Author: Gary Jackson
Clonidine Withdrawal Syndrome: Symptoms & Treatment
If you experience symptoms of clonidine withdrawal, seek treatment from a qualified medical professional. When getting AWS treatment as an outpatient, you will still have medical care, such as regular appointments with your treatment team and therapy sessions, but you will return home at night. If you are otherwise healthy, have the support of family or friends, and have a stable home life, you will probably do well with outpatient treatment. For withdrawal from shorter-term alcohol dependency and milder symptoms, outpatient treatment can be an equally effective, less constricting alternative. While benzodiazepine may be the most common and effective medication for treating AWS, clonidine can also play a critical role in the process.
Clonidine attenuates opiate withdrawal syndrome, via reduction in catecholamine activity in the brain, most probably at the locus ceruleus. Clonidine and locus ceruleus lesions, in animals with alcohol dependency as with the opiates, modify alcohol withdrawal. Both alcohol loading and withdrawal from steady alcohol use alter catecholamines in man and animals.
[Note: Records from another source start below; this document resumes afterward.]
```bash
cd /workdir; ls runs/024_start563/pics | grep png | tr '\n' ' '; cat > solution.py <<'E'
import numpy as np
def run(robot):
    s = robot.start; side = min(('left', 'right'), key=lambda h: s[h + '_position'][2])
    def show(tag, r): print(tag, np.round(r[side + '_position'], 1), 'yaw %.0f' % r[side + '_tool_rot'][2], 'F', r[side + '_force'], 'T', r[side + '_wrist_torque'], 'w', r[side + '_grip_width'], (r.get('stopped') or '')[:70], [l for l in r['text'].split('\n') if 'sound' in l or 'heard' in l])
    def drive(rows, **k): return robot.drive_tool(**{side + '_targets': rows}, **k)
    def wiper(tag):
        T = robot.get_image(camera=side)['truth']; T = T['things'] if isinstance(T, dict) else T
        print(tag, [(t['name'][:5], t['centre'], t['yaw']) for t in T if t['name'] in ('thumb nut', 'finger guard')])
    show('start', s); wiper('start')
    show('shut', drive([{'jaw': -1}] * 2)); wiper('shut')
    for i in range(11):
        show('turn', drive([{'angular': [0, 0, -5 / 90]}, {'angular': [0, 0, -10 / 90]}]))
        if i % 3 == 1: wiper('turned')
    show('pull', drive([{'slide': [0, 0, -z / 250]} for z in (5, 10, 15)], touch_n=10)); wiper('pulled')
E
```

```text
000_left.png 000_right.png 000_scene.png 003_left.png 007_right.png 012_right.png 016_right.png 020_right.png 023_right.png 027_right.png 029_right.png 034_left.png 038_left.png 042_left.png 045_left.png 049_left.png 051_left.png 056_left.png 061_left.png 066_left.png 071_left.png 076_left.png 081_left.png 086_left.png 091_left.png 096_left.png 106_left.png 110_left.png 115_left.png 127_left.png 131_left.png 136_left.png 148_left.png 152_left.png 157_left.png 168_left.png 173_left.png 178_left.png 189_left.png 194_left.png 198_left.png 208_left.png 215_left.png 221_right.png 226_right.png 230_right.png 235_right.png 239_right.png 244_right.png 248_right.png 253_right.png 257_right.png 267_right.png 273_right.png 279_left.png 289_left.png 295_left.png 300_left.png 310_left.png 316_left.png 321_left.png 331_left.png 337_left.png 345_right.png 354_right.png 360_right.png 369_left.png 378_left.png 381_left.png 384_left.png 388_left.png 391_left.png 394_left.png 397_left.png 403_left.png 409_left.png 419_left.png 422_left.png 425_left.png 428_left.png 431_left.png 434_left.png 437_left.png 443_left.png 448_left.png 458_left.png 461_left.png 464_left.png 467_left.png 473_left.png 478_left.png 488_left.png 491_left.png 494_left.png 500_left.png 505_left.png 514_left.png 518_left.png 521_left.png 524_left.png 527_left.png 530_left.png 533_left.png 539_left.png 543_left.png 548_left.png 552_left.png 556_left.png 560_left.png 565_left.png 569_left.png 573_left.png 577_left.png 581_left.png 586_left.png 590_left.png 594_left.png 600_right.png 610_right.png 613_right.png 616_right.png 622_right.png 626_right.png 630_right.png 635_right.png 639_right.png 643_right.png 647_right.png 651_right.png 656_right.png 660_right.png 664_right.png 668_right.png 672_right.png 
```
Potential Side Effects of Clonidine
AddictionResource aims to present the most accurate, trustworthy, and up-to-date medical content to our readers. Our team does their best for our readers to help them stay informed about vital healthcare decisions. Isaak learned addiction psychology at Aspen University and got a Master’s Degree in Arts in Psychology and Addiction Counseling. After graduation, he became a substance abuse counselor, providing individual, group, and family counseling for those who strive to achieve and maintain sobriety and recovery goals. While not as common as opioid or amphetamine addiction, clonidine addiction may occur.
- He has a particular interest in psychopharmacology, nutritional psychiatry, and alternative treatment options involving particular vitamins, dietary supplements, and administering auricular acupuncture.
- There are also now a number of medications that can make the process from addiction to withdrawals pass more comfortably.
- Holistic detox involves getting rid of toxins naturally, without pharmaceuticals.
- Also, if you have an existing heart condition or a kidney disease, your doctor will likely prescribe an alternate treatment.
- In each case, the schedule depends on many factors, including the current dosage amount and how long the patient has taken the drug.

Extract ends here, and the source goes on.